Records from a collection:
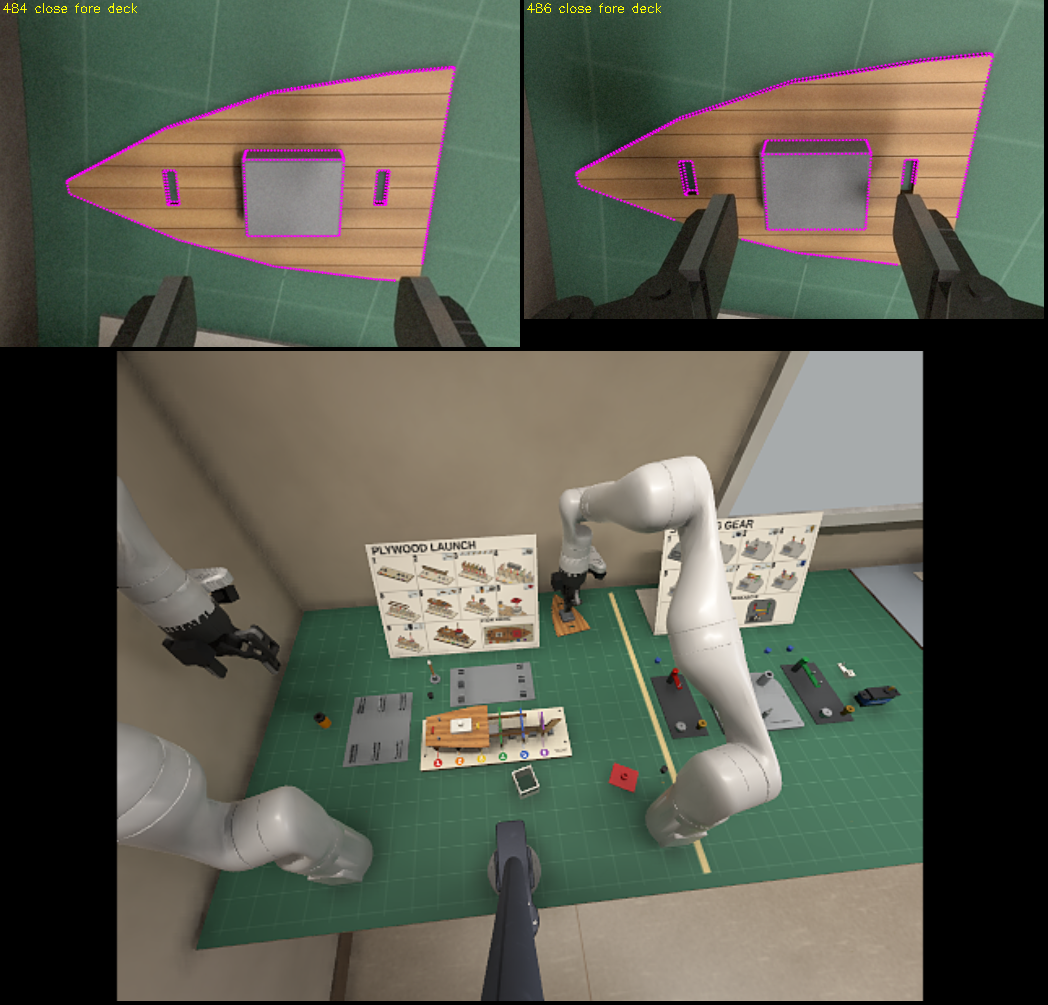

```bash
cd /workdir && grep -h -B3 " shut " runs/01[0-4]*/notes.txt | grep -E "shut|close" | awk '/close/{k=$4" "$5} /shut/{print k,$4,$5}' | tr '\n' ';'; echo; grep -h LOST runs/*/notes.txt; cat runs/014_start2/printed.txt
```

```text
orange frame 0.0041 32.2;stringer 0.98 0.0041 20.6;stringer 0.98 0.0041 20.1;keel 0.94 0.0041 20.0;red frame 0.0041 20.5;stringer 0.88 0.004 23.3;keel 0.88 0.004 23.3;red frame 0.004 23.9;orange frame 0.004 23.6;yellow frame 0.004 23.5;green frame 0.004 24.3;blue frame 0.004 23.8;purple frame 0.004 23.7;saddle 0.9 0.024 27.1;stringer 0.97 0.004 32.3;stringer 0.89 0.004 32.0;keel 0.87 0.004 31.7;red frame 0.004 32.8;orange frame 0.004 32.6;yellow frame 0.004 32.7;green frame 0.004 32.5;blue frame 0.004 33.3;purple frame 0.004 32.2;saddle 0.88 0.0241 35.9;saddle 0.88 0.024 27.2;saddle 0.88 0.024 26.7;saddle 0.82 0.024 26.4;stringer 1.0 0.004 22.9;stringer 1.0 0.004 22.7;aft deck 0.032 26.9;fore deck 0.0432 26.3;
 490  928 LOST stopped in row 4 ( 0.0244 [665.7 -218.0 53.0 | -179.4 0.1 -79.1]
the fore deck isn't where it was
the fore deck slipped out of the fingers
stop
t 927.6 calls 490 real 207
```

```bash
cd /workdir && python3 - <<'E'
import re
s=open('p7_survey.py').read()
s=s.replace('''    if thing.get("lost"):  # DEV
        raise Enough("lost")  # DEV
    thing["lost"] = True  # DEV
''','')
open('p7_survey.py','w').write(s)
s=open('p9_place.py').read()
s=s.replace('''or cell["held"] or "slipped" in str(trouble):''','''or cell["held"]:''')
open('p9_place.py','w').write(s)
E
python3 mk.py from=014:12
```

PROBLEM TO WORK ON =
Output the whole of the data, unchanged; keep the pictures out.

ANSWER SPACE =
```bash
cd /workdir && grep -h -B3 " shut " runs/01[0-4]*/notes.txt | grep -E "shut|close" | awk '/close/{k=$4" "$5} /shut/{print k,$4,$5}' | tr '\n' ';'; echo; grep -h LOST runs/*/notes.txt; cat runs/014_start2/printed.txt
```

```text
orange frame 0.0041 32.2;stringer 0.98 0.0041 20.6;stringer 0.98 0.0041 20.1;keel 0.94 0.0041 20.0;red frame 0.0041 20.5;stringer 0.88 0.004 23.3;keel 0.88 0.004 23.3;red frame 0.004 23.9;orange frame 0.004 23.6;yellow frame 0.004 23.5;green frame 0.004 24.3;blue frame 0.004 23.8;purple frame 0.004 23.7;saddle 0.9 0.024 27.1;stringer 0.97 0.004 32.3;stringer 0.89 0.004 32.0;keel 0.87 0.004 31.7;red frame 0.004 32.8;orange frame 0.004 32.6;yellow frame 0.004 32.7;green frame 0.004 32.5;blue frame 0.004 33.3;purple frame 0.004 32.2;saddle 0.88 0.0241 35.9;saddle 0.88 0.024 27.2;saddle 0.88 0.024 26.7;saddle 0.82 0.024 26.4;stringer 1.0 0.004 22.9;stringer 1.0 0.004 22.7;aft deck 0.032 26.9;fore deck 0.0432 26.3;
 490  928 LOST stopped in row 4 ( 0.0244 [665.7 -218.0 53.0 | -179.4 0.1 -79.1]
the fore deck isn't where it was
the fore deck slipped out of the fingers
stop
t 927.6 calls 490 real 207
```

```bash
cd /workdir && python3 - <<'E'
import re
s=open('p7_survey.py').read()
s=s.replace('''    if thing.get("lost"):  # DEV
        raise Enough("lost")  # DEV
    thing["lost"] = True  # DEV
''','')
open('p7_survey.py','w').write(s)
s=open('p9_place.py').read()
s=s.replace('''or cell["held"] or "slipped" in str(trouble):''','''or cell["held"]:''')
open('p9_place.py','w').write(s)
E
python3 mk.py from=014:12
```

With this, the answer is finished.